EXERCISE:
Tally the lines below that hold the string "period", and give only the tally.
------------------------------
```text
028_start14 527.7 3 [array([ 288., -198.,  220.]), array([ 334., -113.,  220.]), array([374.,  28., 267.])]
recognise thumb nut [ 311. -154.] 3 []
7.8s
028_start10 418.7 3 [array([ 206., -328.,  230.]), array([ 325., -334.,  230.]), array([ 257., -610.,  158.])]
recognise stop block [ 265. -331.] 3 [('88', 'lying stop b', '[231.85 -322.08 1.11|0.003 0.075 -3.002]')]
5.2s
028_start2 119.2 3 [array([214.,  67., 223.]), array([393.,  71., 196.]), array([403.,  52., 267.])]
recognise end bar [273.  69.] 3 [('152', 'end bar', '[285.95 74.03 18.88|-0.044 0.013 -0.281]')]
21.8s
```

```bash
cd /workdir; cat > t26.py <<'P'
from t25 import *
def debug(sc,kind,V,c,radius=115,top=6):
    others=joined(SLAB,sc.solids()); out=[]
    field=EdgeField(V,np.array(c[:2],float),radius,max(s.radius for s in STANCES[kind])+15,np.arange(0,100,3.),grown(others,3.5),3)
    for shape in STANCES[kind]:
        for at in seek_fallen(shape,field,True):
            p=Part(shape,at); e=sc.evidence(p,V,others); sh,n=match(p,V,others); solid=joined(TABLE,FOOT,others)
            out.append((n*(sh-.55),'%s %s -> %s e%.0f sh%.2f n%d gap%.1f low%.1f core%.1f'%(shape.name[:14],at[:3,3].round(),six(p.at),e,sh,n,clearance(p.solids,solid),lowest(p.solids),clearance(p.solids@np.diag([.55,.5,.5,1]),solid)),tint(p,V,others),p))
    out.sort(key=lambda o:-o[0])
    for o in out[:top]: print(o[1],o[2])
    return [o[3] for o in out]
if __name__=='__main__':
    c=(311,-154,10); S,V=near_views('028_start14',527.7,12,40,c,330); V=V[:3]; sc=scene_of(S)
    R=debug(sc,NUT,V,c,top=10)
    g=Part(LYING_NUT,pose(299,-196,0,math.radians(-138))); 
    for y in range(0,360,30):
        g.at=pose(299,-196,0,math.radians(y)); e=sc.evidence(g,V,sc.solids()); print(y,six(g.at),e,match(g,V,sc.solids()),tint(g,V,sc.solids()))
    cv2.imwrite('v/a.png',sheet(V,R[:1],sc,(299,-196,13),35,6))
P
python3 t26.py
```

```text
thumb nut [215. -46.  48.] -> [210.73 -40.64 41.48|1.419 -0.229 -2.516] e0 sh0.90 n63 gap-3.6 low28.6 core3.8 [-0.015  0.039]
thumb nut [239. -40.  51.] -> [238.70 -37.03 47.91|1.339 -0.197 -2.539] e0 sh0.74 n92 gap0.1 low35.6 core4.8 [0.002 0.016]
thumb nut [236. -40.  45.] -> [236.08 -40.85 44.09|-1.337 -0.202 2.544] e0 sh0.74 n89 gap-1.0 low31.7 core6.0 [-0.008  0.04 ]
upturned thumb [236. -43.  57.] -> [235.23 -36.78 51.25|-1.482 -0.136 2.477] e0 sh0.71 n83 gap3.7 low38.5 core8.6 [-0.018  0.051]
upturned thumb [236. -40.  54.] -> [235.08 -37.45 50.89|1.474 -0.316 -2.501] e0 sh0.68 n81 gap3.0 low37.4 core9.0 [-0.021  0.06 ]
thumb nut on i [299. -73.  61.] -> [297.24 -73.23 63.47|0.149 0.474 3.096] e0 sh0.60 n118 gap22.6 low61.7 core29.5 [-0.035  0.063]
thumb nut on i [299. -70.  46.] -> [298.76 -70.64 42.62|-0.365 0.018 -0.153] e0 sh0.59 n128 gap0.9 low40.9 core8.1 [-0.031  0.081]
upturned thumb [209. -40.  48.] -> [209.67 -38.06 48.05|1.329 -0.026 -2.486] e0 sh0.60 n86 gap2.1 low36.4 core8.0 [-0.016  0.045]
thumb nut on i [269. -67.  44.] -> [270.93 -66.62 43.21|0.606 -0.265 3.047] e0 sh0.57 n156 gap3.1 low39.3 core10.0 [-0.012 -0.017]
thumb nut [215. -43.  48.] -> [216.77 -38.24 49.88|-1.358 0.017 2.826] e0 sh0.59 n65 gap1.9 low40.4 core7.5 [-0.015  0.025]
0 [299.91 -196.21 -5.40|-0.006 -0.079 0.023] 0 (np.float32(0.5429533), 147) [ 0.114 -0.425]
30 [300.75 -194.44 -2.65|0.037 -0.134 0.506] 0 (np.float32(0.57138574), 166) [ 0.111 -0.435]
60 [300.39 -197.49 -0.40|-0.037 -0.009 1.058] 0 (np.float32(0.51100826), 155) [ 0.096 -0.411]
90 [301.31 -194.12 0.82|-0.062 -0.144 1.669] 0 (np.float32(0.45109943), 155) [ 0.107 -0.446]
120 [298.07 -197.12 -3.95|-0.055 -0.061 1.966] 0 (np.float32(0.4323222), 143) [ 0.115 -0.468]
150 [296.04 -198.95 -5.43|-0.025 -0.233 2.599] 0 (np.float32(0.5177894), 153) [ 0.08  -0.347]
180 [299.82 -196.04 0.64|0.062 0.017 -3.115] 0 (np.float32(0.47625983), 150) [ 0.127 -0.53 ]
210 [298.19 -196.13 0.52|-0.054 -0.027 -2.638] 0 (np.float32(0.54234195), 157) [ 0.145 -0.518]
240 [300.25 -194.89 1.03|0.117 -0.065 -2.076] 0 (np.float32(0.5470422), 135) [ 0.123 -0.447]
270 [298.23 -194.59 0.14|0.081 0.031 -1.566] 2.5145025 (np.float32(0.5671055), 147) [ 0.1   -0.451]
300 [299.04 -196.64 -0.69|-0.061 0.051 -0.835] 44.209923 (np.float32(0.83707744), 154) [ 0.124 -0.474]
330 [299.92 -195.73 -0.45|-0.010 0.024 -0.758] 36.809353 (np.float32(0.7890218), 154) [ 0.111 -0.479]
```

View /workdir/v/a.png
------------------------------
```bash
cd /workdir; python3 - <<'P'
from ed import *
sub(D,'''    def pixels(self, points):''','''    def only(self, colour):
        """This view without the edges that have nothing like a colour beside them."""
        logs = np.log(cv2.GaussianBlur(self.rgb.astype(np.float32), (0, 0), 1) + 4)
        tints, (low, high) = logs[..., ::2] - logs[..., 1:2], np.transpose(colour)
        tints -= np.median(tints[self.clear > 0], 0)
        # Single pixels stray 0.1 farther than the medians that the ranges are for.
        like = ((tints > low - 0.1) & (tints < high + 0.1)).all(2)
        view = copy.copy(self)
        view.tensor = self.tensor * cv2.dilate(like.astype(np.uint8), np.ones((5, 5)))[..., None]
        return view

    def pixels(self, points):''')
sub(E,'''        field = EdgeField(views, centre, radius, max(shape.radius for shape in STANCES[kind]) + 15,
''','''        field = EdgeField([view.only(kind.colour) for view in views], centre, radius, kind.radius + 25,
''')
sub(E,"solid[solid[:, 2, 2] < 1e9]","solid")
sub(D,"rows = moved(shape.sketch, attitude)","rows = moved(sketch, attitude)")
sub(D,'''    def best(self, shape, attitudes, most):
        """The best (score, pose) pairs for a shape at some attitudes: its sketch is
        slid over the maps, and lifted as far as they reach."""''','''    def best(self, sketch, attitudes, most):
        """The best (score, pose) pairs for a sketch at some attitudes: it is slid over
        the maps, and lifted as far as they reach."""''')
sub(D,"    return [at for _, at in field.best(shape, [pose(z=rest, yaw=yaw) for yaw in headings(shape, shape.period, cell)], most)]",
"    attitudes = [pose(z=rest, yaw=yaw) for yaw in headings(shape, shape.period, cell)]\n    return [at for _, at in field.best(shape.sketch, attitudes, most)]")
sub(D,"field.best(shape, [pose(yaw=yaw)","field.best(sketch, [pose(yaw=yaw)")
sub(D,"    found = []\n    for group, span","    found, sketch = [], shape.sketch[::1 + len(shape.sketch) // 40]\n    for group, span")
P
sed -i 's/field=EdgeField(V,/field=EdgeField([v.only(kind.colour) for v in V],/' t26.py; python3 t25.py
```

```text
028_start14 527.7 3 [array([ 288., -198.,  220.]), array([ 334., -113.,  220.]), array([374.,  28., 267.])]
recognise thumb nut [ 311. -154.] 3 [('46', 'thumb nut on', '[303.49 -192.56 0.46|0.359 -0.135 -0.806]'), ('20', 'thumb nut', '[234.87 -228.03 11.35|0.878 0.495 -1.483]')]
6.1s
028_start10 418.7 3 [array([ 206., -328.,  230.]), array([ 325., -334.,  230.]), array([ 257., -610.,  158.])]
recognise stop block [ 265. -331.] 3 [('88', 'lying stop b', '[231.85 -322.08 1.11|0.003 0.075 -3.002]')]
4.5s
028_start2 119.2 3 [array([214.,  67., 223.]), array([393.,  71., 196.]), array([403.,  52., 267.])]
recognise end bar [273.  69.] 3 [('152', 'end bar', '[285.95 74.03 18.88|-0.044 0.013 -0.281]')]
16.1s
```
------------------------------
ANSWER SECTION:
2